Why is that so bad? Well, Newspoll contains an implicit asymmetry. The Coalition is assessed as a single party, when it is two; Labor and the Greens are assessed as two parties, when no one believes that the Greens would ever support a Liberal Party or Coalition government.

So if you assess primary vote as left-/right-of-centre, then the left leads the right 52% to 39%. If you strip out the Nationals’ 5% or so, then Labor leads the Liberals as the major party by 39% to 34% on a primary vote. Either way you look it, and allowing for a 10%-20% leakage of Green preferences to the Liberals, the state of play is not simply that Labor is leading on two-party preferred, it is that the support that Tony Abbott’s Liberal Party won in 2013 has been hollowed out — and they are now squandering some of the suburban working middle-class vote that Howard managed to win off Labor in the early 2000s.

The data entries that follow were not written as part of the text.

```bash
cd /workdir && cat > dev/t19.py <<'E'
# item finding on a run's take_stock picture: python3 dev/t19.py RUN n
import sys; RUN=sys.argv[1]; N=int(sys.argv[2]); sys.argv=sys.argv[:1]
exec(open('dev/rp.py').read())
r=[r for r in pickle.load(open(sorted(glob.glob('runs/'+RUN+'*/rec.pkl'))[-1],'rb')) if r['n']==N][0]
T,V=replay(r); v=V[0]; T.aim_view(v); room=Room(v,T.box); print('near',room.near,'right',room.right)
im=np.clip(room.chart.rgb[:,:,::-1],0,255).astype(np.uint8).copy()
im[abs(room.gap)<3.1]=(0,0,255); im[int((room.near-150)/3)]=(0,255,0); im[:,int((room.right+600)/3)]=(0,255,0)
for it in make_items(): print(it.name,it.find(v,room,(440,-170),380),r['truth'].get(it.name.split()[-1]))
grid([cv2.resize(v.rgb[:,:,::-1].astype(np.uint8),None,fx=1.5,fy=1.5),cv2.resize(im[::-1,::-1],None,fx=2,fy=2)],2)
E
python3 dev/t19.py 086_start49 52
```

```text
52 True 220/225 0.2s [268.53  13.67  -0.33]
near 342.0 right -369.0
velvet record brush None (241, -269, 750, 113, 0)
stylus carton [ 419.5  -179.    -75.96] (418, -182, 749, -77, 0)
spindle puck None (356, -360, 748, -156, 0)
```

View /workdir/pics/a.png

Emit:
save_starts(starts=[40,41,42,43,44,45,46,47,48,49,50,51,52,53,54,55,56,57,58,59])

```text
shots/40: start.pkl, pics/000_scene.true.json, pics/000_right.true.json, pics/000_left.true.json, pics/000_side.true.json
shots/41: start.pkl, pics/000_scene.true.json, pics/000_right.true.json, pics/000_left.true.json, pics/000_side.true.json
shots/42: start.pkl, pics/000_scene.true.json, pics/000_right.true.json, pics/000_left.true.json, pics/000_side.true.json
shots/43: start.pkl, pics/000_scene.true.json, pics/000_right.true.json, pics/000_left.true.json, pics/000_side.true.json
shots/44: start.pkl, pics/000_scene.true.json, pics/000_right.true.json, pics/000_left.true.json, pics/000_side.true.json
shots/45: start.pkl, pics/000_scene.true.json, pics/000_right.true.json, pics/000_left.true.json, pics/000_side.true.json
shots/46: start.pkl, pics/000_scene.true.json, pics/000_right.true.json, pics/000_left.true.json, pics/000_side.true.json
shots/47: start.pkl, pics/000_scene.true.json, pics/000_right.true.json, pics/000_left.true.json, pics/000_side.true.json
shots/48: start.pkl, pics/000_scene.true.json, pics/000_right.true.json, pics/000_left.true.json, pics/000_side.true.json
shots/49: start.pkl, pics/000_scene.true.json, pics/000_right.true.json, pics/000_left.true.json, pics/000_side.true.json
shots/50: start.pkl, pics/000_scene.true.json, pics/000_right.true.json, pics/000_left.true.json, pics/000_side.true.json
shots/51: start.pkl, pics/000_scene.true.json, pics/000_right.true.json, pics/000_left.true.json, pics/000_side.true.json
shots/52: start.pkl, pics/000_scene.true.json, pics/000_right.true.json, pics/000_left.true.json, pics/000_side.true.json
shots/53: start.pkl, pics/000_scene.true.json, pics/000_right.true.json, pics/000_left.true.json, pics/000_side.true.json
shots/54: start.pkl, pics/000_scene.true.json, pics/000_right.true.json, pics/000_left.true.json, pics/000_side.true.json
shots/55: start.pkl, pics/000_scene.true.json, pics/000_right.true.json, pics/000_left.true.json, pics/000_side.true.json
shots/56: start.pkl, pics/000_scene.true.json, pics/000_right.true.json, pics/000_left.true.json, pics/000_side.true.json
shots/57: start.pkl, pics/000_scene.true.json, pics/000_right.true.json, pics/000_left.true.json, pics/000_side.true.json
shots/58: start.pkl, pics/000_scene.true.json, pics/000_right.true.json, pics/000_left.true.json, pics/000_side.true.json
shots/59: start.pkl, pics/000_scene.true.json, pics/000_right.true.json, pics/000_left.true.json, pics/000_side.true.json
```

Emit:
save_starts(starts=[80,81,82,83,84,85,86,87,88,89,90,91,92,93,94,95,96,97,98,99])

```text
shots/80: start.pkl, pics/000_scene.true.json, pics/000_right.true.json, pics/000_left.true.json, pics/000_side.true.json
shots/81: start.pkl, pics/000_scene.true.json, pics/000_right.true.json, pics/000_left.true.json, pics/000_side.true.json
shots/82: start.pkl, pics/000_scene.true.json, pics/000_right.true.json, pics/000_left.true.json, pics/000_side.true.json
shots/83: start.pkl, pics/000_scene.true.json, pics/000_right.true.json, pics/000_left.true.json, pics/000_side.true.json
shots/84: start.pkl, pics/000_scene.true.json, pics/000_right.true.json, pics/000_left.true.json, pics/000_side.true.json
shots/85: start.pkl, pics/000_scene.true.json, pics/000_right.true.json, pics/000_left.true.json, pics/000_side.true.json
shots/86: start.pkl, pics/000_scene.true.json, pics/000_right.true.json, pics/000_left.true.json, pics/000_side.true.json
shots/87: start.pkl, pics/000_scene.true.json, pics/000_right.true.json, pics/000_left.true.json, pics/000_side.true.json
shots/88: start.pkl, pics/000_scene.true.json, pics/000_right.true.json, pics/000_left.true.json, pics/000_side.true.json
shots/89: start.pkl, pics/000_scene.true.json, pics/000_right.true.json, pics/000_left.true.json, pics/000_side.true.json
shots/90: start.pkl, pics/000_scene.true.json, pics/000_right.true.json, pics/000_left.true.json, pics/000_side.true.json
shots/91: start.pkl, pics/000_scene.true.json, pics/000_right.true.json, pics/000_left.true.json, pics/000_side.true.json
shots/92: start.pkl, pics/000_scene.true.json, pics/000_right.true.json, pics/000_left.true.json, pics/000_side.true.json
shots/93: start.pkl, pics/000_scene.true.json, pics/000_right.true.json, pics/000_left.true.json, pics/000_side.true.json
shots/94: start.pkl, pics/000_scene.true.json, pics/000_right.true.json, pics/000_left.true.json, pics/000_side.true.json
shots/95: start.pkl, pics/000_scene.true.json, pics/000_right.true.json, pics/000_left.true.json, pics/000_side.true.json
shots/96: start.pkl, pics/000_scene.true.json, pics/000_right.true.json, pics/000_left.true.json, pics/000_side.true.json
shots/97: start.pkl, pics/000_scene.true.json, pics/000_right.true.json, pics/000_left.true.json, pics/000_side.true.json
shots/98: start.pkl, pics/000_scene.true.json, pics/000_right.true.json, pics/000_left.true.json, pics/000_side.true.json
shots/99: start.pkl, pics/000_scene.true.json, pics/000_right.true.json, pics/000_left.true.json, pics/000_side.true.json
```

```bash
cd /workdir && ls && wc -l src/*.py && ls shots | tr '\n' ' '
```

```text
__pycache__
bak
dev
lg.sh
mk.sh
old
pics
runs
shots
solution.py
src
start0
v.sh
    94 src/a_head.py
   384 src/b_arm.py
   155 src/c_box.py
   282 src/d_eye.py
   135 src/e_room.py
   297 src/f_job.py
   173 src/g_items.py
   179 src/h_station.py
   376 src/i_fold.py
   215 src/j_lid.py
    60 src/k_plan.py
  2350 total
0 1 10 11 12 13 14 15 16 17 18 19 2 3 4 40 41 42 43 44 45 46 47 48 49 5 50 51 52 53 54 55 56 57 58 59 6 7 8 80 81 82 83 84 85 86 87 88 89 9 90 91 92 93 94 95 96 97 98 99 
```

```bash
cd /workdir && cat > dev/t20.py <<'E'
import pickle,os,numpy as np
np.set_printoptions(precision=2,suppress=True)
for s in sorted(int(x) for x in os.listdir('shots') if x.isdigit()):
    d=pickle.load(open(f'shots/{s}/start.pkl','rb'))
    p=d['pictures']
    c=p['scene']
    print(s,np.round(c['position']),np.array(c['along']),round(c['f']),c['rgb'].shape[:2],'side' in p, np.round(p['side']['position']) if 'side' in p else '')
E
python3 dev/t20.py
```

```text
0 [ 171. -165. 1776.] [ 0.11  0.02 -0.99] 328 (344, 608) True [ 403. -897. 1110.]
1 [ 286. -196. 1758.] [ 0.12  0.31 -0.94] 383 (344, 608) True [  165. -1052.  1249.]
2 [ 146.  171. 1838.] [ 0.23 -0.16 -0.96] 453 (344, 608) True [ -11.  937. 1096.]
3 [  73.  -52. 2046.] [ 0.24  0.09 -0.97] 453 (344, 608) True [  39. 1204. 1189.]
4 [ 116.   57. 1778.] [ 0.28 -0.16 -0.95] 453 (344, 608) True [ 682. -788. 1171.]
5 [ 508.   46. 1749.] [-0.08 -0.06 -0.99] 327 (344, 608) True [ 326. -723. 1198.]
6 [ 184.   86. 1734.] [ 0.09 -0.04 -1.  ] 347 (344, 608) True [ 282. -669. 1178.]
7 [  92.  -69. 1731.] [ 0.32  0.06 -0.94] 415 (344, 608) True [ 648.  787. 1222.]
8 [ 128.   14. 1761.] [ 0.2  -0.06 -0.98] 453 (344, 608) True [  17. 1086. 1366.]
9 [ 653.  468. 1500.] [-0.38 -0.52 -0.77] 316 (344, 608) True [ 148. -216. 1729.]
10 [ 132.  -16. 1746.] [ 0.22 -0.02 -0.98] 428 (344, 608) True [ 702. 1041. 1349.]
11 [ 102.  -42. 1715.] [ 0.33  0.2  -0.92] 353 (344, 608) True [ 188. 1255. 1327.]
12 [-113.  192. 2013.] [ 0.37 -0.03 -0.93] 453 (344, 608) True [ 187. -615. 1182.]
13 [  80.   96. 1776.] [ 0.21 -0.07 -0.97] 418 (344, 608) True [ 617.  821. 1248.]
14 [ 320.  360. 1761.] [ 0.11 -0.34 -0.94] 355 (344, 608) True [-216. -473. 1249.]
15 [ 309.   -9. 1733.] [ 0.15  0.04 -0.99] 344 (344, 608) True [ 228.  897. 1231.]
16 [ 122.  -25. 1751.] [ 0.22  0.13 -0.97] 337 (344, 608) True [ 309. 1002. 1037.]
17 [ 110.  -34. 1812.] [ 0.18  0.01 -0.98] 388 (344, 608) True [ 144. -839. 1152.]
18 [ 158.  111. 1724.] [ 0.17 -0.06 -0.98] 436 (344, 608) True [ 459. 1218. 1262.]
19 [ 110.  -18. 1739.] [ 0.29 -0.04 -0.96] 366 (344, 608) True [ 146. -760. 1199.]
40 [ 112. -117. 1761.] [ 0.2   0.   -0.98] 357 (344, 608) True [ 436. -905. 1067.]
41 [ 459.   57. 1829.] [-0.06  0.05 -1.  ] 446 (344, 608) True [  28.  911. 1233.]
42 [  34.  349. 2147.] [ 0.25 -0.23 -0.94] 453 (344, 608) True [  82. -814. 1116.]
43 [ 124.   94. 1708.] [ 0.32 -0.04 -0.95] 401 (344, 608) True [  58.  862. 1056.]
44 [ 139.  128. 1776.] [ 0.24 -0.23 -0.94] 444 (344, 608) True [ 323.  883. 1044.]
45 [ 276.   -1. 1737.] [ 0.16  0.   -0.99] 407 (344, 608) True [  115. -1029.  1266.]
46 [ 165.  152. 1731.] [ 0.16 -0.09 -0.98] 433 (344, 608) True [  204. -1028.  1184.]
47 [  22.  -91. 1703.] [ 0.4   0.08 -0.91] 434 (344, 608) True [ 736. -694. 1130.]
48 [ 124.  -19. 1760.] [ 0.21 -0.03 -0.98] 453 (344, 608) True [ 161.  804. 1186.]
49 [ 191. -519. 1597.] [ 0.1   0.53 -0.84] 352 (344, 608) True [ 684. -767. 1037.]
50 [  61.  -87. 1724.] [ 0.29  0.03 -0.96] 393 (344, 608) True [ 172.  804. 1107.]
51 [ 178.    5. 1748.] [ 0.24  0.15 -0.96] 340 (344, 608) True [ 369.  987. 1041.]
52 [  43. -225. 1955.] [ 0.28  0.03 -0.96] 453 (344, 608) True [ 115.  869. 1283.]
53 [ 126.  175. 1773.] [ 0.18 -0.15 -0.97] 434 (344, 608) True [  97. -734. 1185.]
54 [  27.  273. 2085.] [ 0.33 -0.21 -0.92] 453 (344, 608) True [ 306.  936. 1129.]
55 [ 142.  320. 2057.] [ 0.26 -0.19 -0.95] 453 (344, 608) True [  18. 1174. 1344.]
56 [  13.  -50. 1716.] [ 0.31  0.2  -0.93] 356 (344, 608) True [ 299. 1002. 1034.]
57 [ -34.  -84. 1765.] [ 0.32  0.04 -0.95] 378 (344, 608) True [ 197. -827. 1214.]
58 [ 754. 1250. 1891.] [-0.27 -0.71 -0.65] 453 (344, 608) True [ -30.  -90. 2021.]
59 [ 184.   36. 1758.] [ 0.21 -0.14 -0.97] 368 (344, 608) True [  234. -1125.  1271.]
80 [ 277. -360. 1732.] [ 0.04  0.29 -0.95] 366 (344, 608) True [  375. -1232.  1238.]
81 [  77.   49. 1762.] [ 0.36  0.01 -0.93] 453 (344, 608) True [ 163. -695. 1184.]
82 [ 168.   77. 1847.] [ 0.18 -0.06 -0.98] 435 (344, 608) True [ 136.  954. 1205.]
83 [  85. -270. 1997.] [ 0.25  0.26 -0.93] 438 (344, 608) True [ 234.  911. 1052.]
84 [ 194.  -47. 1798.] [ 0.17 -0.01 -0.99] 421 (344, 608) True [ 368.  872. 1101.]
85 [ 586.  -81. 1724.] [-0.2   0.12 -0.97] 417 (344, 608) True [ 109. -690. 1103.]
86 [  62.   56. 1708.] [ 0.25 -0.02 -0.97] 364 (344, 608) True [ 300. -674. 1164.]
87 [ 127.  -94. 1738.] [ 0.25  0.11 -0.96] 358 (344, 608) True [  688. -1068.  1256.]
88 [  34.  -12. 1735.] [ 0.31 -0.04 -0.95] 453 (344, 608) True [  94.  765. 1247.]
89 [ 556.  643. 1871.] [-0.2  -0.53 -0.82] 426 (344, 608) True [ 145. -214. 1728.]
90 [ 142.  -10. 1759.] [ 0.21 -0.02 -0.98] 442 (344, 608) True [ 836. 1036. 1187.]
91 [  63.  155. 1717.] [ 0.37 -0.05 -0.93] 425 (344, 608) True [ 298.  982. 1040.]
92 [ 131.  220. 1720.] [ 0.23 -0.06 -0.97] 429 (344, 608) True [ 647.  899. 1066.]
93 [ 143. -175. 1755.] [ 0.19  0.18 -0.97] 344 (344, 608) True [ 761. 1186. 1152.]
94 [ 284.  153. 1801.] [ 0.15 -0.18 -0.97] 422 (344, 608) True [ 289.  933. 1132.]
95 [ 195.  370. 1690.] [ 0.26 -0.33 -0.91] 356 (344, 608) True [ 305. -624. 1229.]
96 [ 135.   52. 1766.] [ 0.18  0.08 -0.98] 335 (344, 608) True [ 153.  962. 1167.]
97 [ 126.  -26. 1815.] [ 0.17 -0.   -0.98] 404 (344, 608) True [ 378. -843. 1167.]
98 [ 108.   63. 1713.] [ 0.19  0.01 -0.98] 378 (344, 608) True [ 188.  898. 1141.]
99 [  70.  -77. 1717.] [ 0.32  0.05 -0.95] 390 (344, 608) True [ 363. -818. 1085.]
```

Nor is there any joy for the right in the subsidiary figures. The satisfaction rating favours Abbott over Shorten — 33% to 29%, the dissatisfaction rate the reverse — 61% to 57%. Shorten has started to trend upwards, Abbott downwards. And as preferred prime minister, they’re equal, at 38% each, after four months in which Abbott enjoyed a 4% lead.

There’s no mystery about these figures. Look at the line graphs and it’s neat as a red-and-blue bowtie, with the knot being the 2014 budget. At that point, after the Coalition simply dumped a range of commitments to preserve Labor policies and reversed them, the red and blue line crossed over, and they haven’t gone back since. The extension of that result has been due to the Bronwyn follies, but if the right attributes too much to that then they’re kidding themselves. The electorate voted in Abbott in the manner of hiring a new manager to replace the previous one. Abbott recognised that in his campaign, then failed to in crafting a budget or starting new culture wars. That was it for enough of the electorate to decide they’d been duped — and to feel pretty raw about those doing the duping. Fool me once … you … you …you can’t fool me twice, heh heh.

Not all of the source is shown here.